А потом, заметив наконец, что сзади меня в комнате давно уже не слышно ни звука и молчание, с самого утра царившее в ней, приобрело в себе что-то новое и стало еще полнее, еще глуше, чем оно было, когда я был один, я тихонько отодвигал от стола свой скрипучий стул и поворачивался назад. Ну да, ну конечно! Она опять уснула на диване, подложив под щеку ладошку, и опять позабыла хоть чем-нибудь укрыться, и надо набросить на нее либо мой халат, либо плед, чтобы ей не приходилось так поджимать под себя зябнущие при открытой балконной двери ноги, для которых, поджимай не поджимай колени, а юбки все равно не хватало - тогда как раз только начинали их, юбки, носить выше колен. Намаялся, видно, с утра человечек! Встала, небось, ни свет, ни заря, чашка кофе на ходу, транспорт туда - транспорт сюда, всякие там книжные полки, толстенные фолианты, скука, архивная пыль... И не ела, наверное, ничего как из дома вышла. Характер такой - предпочтет с голоду умереть, чем проглотить хоть что-нибудь в этом мерзком, насквозь пропахшем отвратительным каким-то запахом библиотечном буфете. Нет, лучше пока не будить, лучше пусть спит, отлеживается себе от всех печалей и скорбей у меня за спиной. Вечером отыграемся, закатимся куда-нибудь в ресторан, опять маленький пир устроим. Опять будем смеяться, ухаживать друг за другом, глазеть по сторонам...
А пока она спит, пока все так тихо, можно и еще немного перышком поскрипеть.
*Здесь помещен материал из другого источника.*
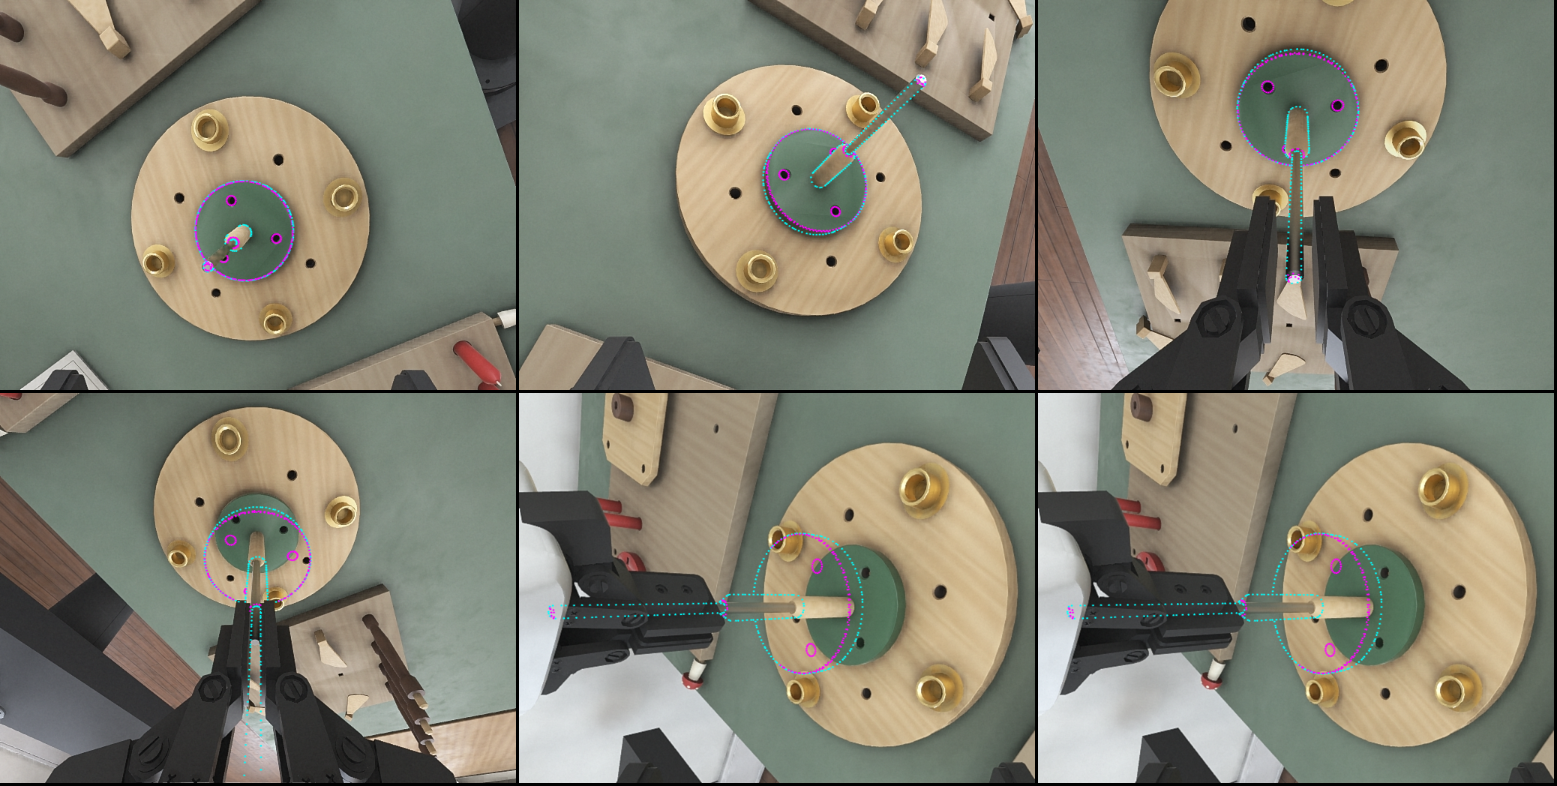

И вроде я тут не просто так сижу, извожу бумагу в свое удовольствие, а сижу при деле: сторожу от всякого зла это беззащитное, милое мне существо, свернувшееся калачиком на диване, которое доверяет мне так, как, пожалуй, никто еще в моей жизни не доверял.
И так и живем мы с ней дальше, до вечера: я за письменным столом, она тихой мышкой, на диване у меня за спиной под моим махровым халатом, и что-то там улыбается, что-то там видит себе во сне. А за открытой балконной дверью лето, тополь шелестит листвой у самого окна, стрижи со свистом носятся по двору взад-вперед и верх-вниз, легкий сквознячок тянет от балкона по ногам... Хорошо! А через час-другой она проснется, сядет, выпрямится на диване, сбросит с себя халат, потрет кулаком глаза: "Ой, я опять, кажется, заснула... А ты все сидишь? Который, кстати, теперь час?".
Конечно, и это в конце концов тоже прошло, как проходит в жизни все - и то лето, и те стрижи. Да и тот старенький, уже тогда расползавшийся халат, которым я укрывал ее, тоже вскоре куда-то исчез. И все-таки... Прошло, да не прошло! Нет, скорее, не прошло, а другое стало: конечно, тяжелее, мрачнее, привычнее, и уже, конечно, без того легкого, ласкового ветерка, который тогда, казалось, не только от балкона, а отовсюду обвевал нашу с ней жизнь. Но главное-то все же осталось! Я знаю, что как и тогда, тем летом, так и сейчас, спустя тридцать с лишним лет, она может так же тихо заснуть на диване за моей спиной, и я так же буду что-то карябать на бумаге у себя за письменным столом, и так же, как и тогда, она, проснувшись, спросит: "А ты все сидишь? Который, кстати, теперь час?". И как и раньше, я знаю, что за моей спиной ей, по крайней мере, куда как менее страшно в этом мире, чем это было бы без меня.